Written and Directed by Sarah Blush and Ali Perkins
Part of the 2015 New York International Fringe Festival

Off Off Broadway, Play with Movement
Runs through 8.29.15
VENUE #5: The Celebration of Whimsy a.k.a. The C.O.W., 21 Clinton Street

 

by Lee Kinney on 8.25.15

Still Life With ApplesShani Bekt and Gabe Milligan-Greer in Still Life with Apples.

 

BOTTOM LINE: Moving movement theater musing on relationships and memories.

“I don’t need an analogy for every example, you can just tell me what happened without saying what it was like.”

In the second of several movements of Still Life with Apples, this phrase is repeated amidst a collage of similarly direct and familiar utterances that, together, form a kaleidoscopic view of contemporary relationships and shared existence. Taking a cue from visual art, the dance theater piece from director Sarah Blush and choreographer Ali Perkins (a highlight of FringeNYC 2015), extrapolates from the still life form, and the repeated chorus of, “I don’t need an analogy,” proclaims a central subject of the piece.
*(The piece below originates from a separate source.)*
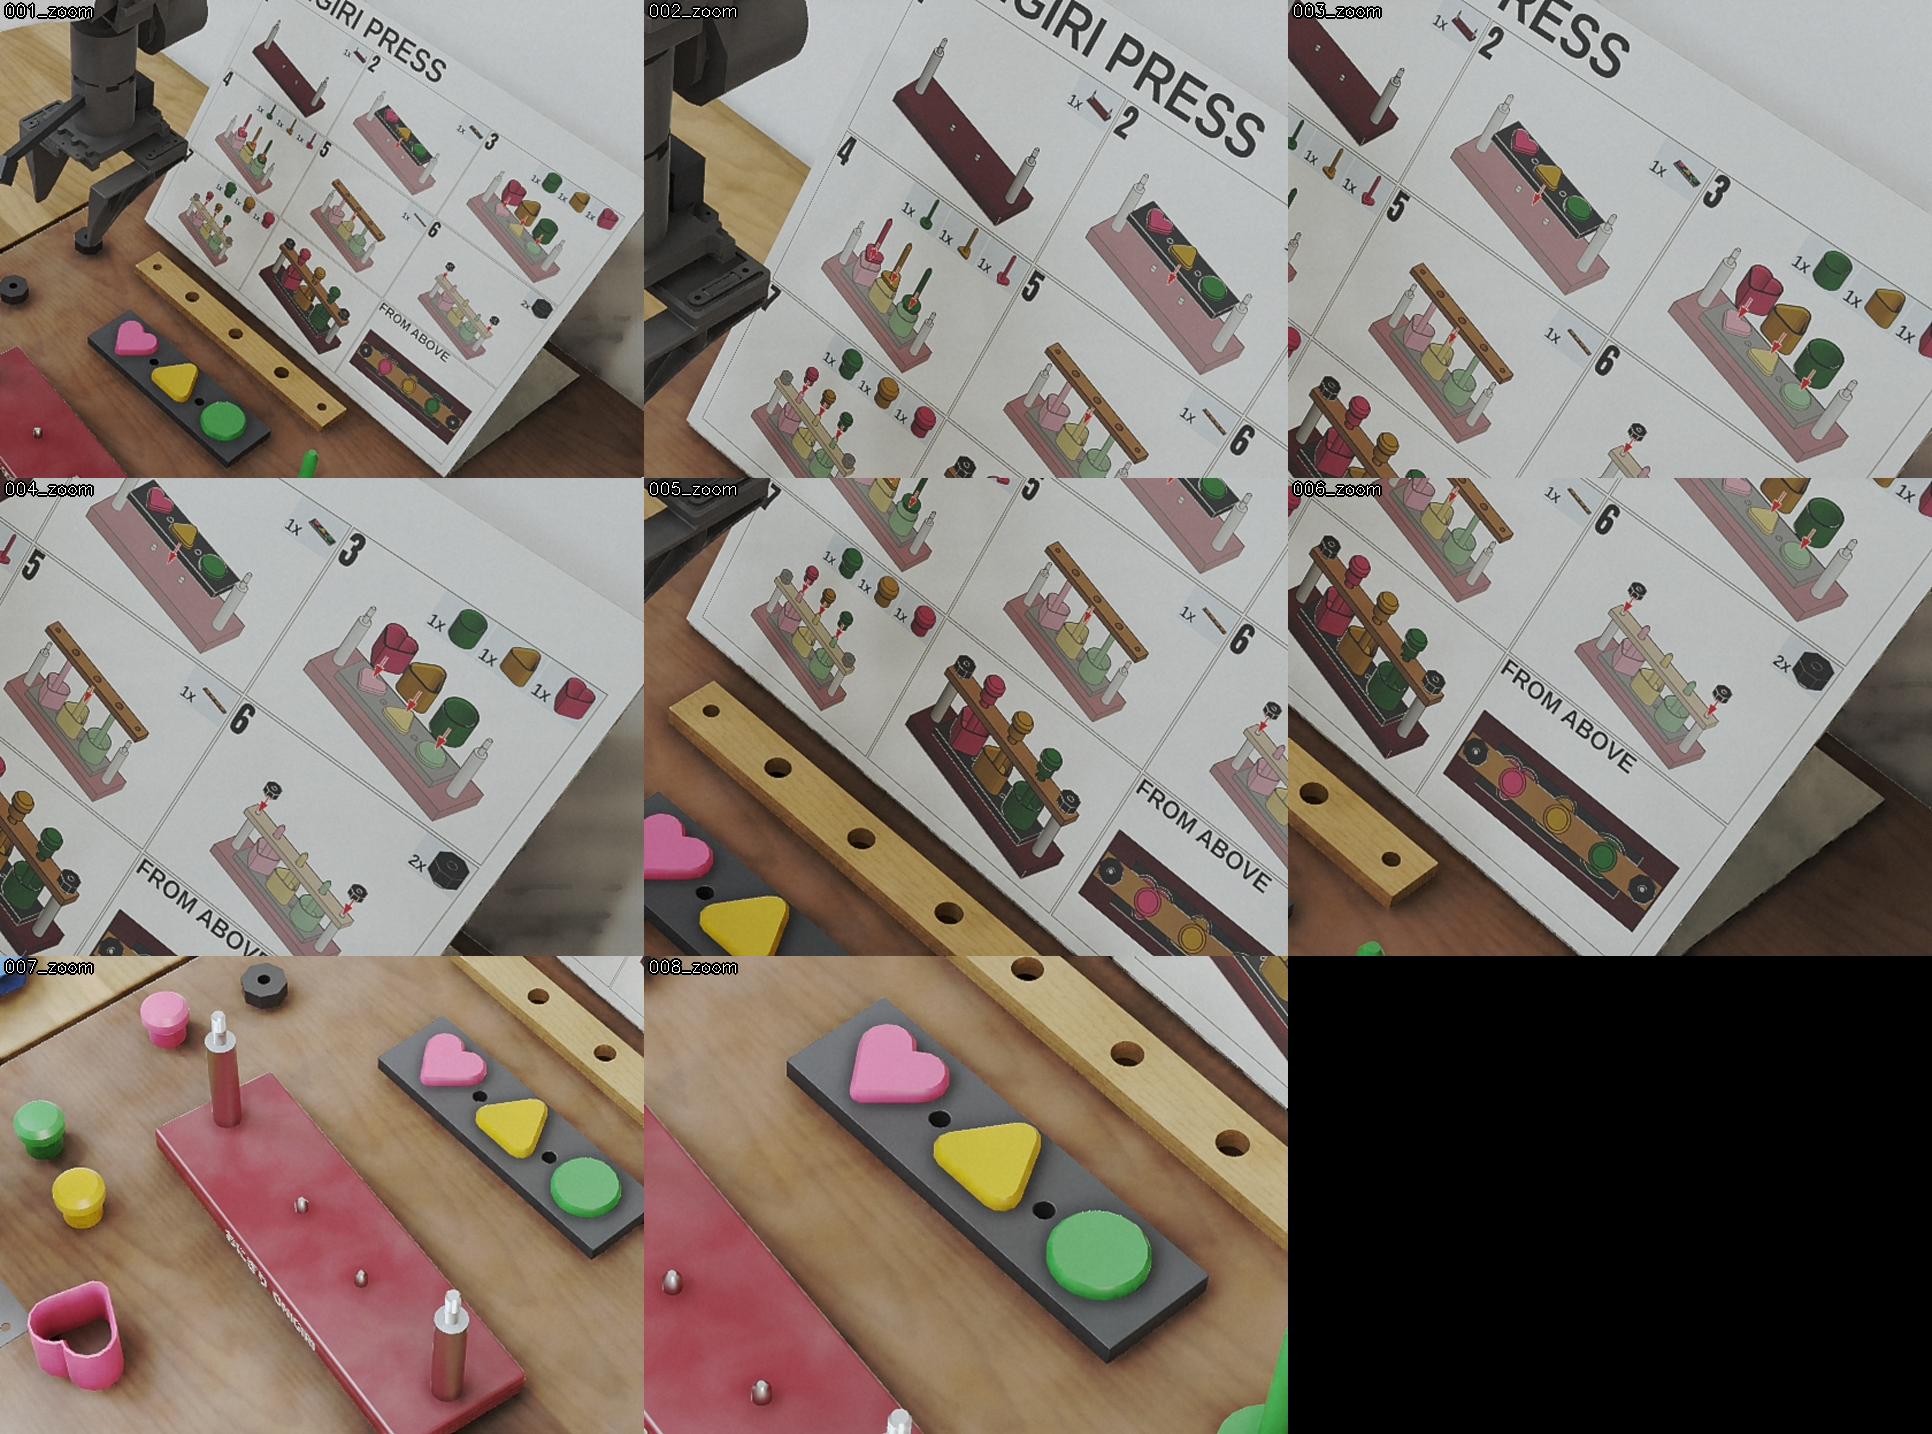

Scored in equal parts by Ian Arnold’s delicious electronic compositions and recurring refrains of Doris Day’s “Que Sera,” the production shifts between text and movement, with the intimacy of performance venue the Celebration of Whimsy being used to great effect. A recurring duet, riffing on the playful physicality of couples' home life, is passed from one pairing to another over the performance. We first see it performed in silence, with the clumsiness of flesh-on-floor sounds providing an appropriate aural counterpoint to the cute inelegance of the choreography. When we see the second couple reprising the sequence, this time narrated by one partner speaking each action as a kind of reminder of what came before, the playfulness of the first couple is replaced with the monotony of routine, and through the final two iterations, the movement comes to stand for the slow, subliminal decay relationships so often face.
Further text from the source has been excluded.